The child is not valued for who she is, is seen as an extension of the parent’s unfulfilled dreams rather than as a unique person, and is expected to live up to a parental or family ideal.
A parent is “controlling,” “over-involved” or “overprotective.”
A parent is regularly overindulgent toward the child and is unable to tolerate the child being upset or angry.
A parent takes a “quick-fix” approach rather than resolving something over time with thoughts, feelings and reason.
A parent is unavailable emotionally for the child because the parent is consumed by her own interests or has untreated depression, substance abuse or an eating disorder.
A parent feels jealousy and/or envy toward a child, or is disappointed because the child does not emulate the parent.
A parent has unresolved conflicts from her own childhood and carries them into her relationship with her own children.
A child is forced to witness marital conflict, is brought into the conflict by parents, or is somehow used as a surrogate, confidant, arbiter or ally against the other parent.
A child becomes the family scapegoat.
Parents measure emotional health by what activities a child is doing or how well the child does in school—i.e. the child’s value is measured by what the child does rather than who she is.
The family cannot identify, put a name to or discuss emotions. This often leaves a child feeling detached from her feelings or that feelings do not matter.
A family that reinforces or encourages the child to be perfect is unaware of the pressure and ultimate insecurity this generates in their child.
A family accepts only positive emotions and denies or suppresses negative emotions or conflicts; common responses include, “Don’t be angry,” “There’s nothing to be sad about,” or “Why are you being so emotional?”

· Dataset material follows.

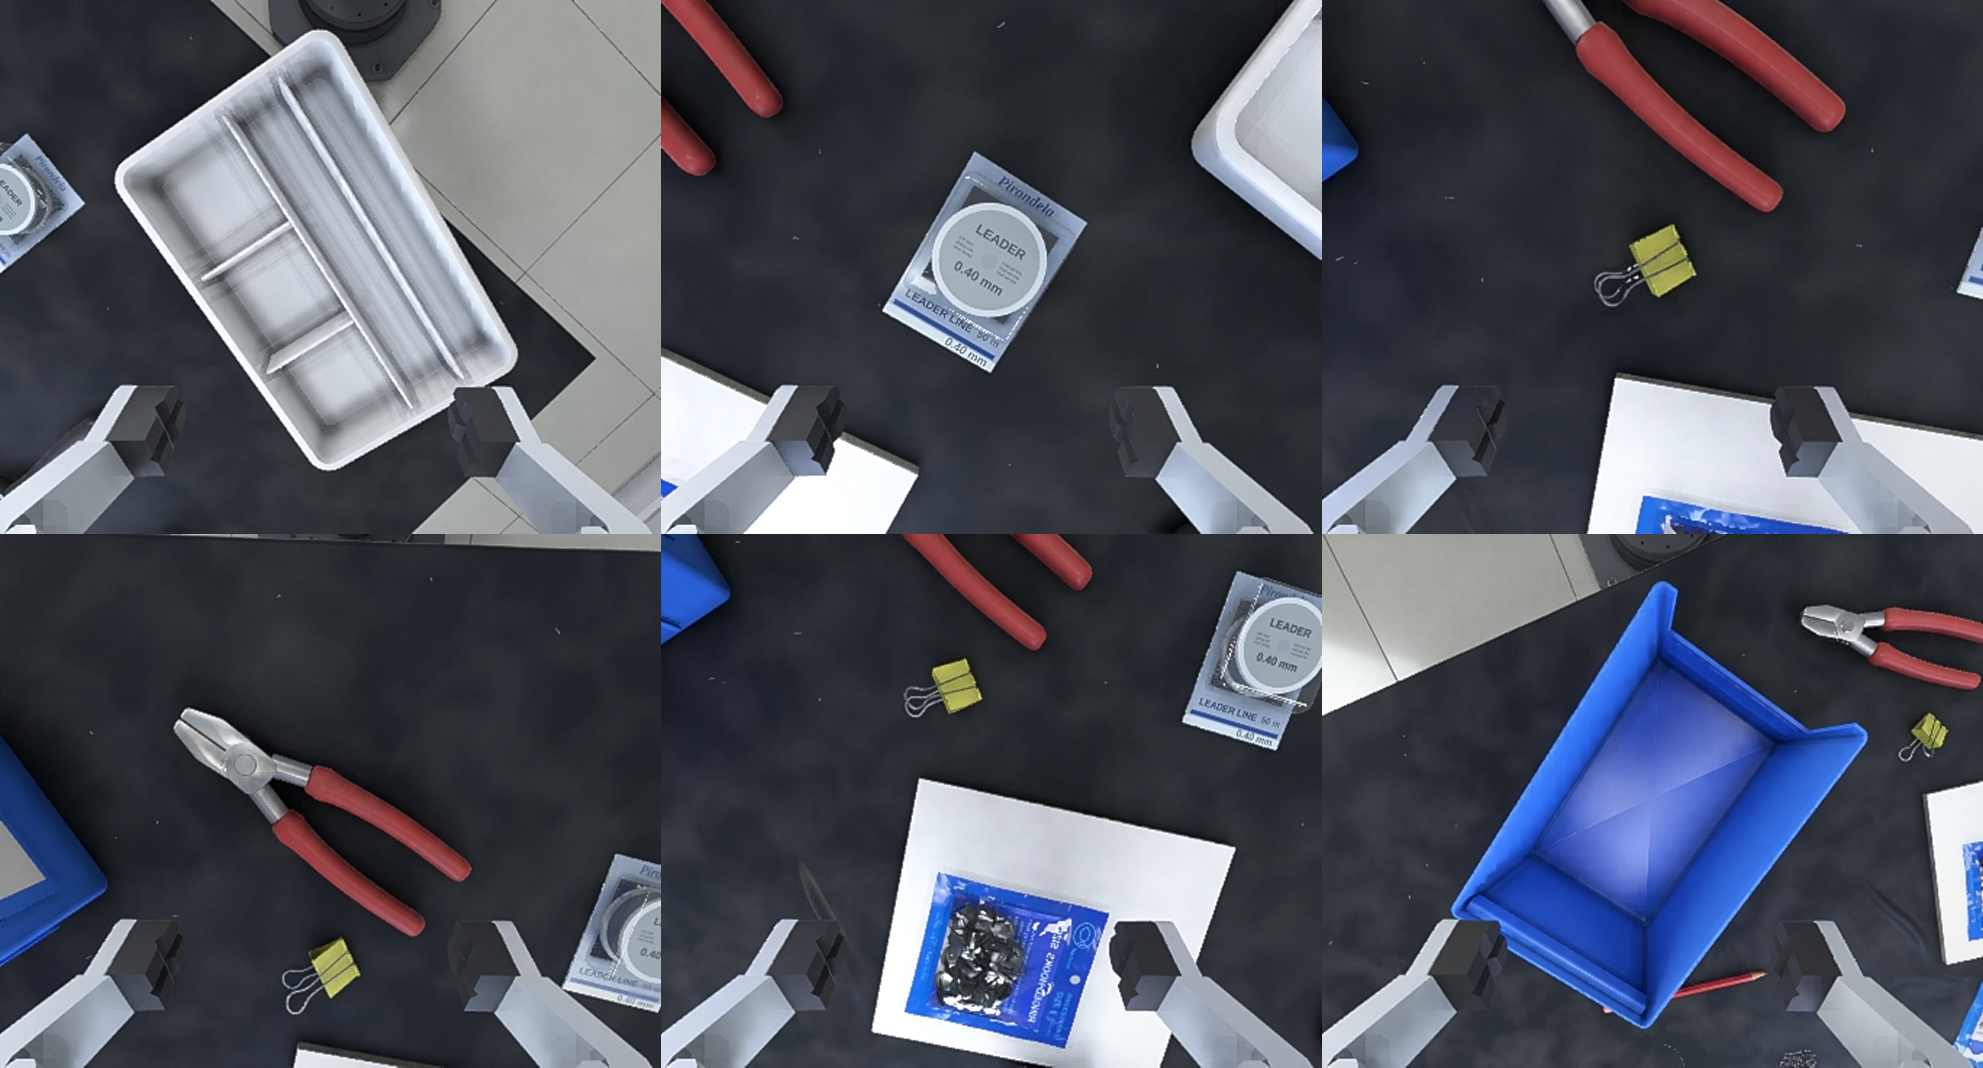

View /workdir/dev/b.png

Parents who don’t allow their child to appropriately work things out on her own, or who encourage their child to seek the parents’ input, i.e. the “controlling” parent, so that the child doubts her own experience and opinion and may not be able to make decisions on her own.
A family fails to talk on a consistent basis about significant events and the emotions surrounding them, such as divorce, death, separations, breakups, moving and other life changes.
It is important to note, that none of these reasons alone is the sole cause of eating disorders, but rather, may be a part of an entangled web of causes. Also, keep in mind, attachment issues relate not to the occasional mishap, but rather have become patterned responses or issues over a long enough period of time to have negatively affected a child bound for an eating disorder.